I stand by my statement if have been video gaming since pong was the hot game of the day and i can assure you for precisely the reasons you outline EVE fosters d- bags.

Yawn,  I'm right as usual. The predictability kinda gets boring really.

Teckos Pech
Hogyoku
Goonswarm Federation
#142 - 2015-07-23 17:10:11 UTC  |  Edited by: Teckos Pech
Maldiro Selkurk wrote:
I think the fumdimental flaw with some of the thinking is that new players will even notice if you give them more SP to start, since the premise here is that having more SP at start us going to influence them staying with the game and for that to happen the must 'feel' the difference and they will not.


This is a good point. We all know this, but a guy brand new to the game will not know that he has more SP than many players initially started out with.

Look at how many here are ignorant of the fact that this mythical "barrier" has actually shrunk over the years. And those changes were to the betterment of EVERYONE in the game.

Neural remapping allowed for faster training times...for everyone. The removal of learning skills meant new players did not have to train skills that literally did not help with anything in game other than getting more SP...it was an indirect boost and boring as Hell to train. We all did it because of the edge it gave in training, but I don't think very many liked training those skills. Good for new players. Those who trained them got those SP back...good for "veterans". Everybody, in the end was if not happy, no worse off. Many of you didn't know at all about these changes at all....until a "veteran" came in and told you.

Here with these proposed changes we may be creating a subset of players who ARE worse off. Those players who are still too "new" to "compete effectively" in the eyes of the New Player Champions, but are getting thrown under the bus by guys like bannabrainx or whatever his name is. Any policy that deliberately makes a group of players decidedly worse off is...blindingly stupid, IMO.

Quote:
I have changed my mind concerning this matter, no amouny of reasonable SP gift is going to effect player retention in the least.


Yep, IMO, it is a pipe dream. And even worse, if this is something CCP thinks is a good idea, it will divert scarce resources away from working on other parts of the game that may very well be the root of the problem....like ship and module tiericide.
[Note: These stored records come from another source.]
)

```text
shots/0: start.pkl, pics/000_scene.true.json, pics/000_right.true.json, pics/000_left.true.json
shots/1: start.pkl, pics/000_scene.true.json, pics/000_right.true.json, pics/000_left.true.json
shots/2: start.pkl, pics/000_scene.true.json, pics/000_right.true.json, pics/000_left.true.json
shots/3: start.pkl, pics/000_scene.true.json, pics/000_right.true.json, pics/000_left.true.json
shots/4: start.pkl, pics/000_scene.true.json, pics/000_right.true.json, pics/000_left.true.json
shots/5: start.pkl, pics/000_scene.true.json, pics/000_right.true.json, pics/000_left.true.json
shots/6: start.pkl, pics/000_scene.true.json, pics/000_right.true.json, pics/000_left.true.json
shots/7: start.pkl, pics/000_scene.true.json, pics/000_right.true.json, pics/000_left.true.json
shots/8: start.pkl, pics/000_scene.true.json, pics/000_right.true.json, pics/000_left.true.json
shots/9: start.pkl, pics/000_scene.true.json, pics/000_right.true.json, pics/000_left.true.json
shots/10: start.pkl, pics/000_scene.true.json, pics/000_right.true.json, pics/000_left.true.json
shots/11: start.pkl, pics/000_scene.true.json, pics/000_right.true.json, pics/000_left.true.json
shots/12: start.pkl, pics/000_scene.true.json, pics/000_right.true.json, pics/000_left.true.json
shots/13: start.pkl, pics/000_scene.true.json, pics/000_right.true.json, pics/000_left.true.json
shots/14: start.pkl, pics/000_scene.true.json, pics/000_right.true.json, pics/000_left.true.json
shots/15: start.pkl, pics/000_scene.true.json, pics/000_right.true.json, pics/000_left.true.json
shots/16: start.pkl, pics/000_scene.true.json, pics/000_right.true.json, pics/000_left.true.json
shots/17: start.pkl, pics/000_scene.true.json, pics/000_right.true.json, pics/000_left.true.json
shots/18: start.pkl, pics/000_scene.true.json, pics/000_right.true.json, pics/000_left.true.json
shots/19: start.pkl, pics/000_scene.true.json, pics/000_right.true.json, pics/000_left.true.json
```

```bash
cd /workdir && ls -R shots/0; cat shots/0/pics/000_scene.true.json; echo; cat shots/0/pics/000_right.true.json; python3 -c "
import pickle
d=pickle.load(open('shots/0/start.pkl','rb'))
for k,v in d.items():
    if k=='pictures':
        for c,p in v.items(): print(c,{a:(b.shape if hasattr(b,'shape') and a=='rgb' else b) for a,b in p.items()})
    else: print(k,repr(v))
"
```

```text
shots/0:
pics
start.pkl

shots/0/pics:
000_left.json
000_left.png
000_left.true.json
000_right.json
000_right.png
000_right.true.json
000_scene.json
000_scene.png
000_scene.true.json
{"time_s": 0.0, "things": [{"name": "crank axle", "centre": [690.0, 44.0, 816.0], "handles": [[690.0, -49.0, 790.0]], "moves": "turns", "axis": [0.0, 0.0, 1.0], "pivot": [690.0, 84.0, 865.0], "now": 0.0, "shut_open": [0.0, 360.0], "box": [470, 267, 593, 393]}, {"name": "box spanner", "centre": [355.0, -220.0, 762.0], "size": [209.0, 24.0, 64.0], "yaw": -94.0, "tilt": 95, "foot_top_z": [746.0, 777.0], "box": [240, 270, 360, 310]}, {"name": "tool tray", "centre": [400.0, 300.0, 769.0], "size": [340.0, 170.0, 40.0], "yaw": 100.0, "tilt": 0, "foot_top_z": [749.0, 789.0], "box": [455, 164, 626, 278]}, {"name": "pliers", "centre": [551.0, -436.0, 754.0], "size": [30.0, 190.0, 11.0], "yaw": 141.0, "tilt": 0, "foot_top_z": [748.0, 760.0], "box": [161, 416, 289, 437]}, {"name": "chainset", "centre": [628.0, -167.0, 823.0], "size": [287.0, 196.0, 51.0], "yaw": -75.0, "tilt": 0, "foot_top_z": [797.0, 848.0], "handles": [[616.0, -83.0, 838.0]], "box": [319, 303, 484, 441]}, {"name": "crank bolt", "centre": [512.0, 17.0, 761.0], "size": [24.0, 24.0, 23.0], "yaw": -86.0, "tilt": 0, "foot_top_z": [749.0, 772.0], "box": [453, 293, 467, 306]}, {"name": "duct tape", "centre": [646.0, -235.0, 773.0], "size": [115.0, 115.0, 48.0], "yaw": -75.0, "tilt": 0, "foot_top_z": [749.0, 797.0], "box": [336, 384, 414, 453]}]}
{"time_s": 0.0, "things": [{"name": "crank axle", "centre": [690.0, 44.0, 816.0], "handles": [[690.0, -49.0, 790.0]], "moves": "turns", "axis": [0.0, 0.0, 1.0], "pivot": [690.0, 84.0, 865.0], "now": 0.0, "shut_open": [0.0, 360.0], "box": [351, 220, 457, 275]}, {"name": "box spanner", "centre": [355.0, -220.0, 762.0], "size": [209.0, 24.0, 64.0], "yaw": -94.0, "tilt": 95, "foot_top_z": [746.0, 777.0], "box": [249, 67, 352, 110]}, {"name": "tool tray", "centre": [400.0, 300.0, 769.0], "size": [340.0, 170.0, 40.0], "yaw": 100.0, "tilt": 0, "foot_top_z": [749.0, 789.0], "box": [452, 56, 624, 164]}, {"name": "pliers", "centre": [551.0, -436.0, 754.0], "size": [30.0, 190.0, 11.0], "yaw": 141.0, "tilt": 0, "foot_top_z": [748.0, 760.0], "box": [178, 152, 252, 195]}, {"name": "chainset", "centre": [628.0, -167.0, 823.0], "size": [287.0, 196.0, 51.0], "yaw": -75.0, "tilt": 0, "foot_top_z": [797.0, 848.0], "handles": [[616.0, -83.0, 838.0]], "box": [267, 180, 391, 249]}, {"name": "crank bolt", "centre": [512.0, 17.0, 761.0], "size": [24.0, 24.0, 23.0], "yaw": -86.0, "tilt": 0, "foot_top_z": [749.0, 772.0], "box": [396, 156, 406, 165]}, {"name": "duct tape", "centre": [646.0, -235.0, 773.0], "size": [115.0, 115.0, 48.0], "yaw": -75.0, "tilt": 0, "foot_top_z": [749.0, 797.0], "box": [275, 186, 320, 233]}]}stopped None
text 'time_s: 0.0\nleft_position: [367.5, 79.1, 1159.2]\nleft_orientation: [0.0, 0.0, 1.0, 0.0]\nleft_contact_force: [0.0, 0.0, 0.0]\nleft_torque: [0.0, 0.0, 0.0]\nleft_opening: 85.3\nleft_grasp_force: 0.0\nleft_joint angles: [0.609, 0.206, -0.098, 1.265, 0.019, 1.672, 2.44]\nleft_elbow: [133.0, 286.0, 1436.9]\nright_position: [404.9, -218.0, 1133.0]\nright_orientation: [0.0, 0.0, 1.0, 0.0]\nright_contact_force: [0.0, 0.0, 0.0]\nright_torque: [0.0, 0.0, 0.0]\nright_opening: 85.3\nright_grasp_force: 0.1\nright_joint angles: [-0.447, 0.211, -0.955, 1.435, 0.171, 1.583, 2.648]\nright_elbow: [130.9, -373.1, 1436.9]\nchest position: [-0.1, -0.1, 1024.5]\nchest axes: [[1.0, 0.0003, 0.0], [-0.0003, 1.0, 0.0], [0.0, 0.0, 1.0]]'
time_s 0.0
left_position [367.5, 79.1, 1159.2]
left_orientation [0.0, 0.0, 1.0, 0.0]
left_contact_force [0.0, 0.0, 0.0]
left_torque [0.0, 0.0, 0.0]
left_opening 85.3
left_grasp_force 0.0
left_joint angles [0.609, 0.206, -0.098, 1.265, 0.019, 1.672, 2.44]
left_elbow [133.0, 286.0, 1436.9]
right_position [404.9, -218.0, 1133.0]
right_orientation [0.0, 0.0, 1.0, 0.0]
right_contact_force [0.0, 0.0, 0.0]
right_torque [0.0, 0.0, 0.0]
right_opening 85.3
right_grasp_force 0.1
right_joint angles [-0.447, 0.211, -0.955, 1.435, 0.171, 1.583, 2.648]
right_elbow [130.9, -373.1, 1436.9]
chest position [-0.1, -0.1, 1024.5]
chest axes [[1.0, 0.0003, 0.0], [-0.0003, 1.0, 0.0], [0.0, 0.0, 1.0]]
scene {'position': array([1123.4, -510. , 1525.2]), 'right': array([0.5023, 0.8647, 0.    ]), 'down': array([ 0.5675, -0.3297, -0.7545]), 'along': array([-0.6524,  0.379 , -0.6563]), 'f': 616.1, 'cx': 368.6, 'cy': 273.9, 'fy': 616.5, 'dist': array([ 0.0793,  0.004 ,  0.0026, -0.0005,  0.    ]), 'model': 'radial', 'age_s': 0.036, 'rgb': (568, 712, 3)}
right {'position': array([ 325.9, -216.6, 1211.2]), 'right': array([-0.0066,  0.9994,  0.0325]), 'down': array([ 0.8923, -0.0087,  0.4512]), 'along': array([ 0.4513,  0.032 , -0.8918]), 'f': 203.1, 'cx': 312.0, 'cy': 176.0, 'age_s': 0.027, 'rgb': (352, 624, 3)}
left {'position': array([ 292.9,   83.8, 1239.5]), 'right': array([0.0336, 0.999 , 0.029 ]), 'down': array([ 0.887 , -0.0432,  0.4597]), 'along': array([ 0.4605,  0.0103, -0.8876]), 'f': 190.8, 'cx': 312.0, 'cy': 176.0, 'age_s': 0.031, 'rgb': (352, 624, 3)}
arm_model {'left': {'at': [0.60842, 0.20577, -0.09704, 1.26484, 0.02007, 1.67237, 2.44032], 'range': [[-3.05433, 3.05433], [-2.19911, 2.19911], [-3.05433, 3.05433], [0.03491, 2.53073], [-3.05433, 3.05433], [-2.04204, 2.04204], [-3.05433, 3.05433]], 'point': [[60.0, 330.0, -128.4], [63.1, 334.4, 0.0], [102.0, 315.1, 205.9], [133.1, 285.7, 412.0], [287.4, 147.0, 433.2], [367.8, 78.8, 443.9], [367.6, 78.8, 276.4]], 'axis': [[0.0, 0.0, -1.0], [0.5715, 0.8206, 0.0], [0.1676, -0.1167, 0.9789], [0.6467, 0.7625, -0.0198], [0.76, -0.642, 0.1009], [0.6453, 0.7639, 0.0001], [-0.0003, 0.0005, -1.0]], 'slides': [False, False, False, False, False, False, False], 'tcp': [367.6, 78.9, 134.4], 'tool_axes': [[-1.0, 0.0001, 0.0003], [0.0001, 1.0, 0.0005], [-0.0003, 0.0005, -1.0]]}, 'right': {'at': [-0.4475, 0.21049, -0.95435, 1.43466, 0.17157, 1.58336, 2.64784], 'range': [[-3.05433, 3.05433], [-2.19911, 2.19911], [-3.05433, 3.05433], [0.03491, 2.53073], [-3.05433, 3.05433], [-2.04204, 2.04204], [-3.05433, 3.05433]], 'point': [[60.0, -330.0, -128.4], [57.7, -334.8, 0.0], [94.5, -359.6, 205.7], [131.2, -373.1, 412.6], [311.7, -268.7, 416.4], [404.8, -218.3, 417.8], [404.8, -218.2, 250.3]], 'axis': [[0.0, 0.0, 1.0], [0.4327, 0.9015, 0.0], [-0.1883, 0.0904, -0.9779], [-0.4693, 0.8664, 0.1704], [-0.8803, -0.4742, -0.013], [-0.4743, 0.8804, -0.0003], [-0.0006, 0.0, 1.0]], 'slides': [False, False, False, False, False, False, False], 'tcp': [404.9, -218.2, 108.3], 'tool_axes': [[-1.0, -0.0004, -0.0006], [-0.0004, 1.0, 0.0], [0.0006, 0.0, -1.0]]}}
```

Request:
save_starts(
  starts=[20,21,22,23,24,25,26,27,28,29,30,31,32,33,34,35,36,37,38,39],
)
"The curious task of economics is to demonstrate to men how little they really know about what they imagine they can design."--Friedrich August von Hayek

8 Golden Rules for EVE Online

Maldiro Selkurk
Radiation Sickness
#143 - 2015-07-23 17:17:48 UTC
I regret that the time i spent in noob ships went by so fast. i hardly had begun L1s before they were done, same with L2s and L3s are only vaguely remembered not because of playing the game so long but because i flew them for about 3 weeks and then they were gone. I struggled for hours against L4s when i should have stayed longer in L3s but knew no better.

So, what i needed wasnt more SP but someone to tell me to spend more time in L3s and enjoy it because down the line i would regret rushing through L3s.

I regret it so much i run L1 - L3s now just because i never got to know or enjoy them when i was a noob.

Yawn,  I'm right as usual. The predictability kinda gets boring really.

Jonah Gravenstein
Machiavellian Space Bastards
#144 - 2015-07-23 17:31:14 UTC  |  Edited by: Jonah Gravenstein
Maldiro Selkurk wrote:
Jonah Gravenstein wrote:
Maldiro Selkurk wrote:
Banana1x wrote:
Maldiro Selkurk wrote:

You do know that EVERY player in the game is currently being, "subjected to a rite of passage [for] extended periods of [time]


I'm well aware. But we're talking about NEW players and that rite of passage does not need to be there from day 1. I believe we would have higher player retention if that barrier was lowered. And the fact that this thread exists means so do CCP.

its going to be there their entire game playing experience. CCP has been wrong about a lot of things and this is one of them. EVE fosters d-bags and it is that which hurts player retention and no amount of free SP is going to change that.
It's not that Eve fosters douchebags, it's that it allows a freedom of action that simply isn't present in 99% of other MMO's.

People often come to Eve loaded with preconceptions and ideas that other MMOs teach them are the norm, what drives many of them away is finding out that those preconceptions and ideas aren't valid here because Eve, by its very nature, is way outside of the comfort zone that their previous experiences instilled in them.

Eve is not a standard cookie cutter MMO, it's a very different game, with a very different ruleset and has been since some mad Icelandic dudes decided that they wanted to make an internet spaceships game.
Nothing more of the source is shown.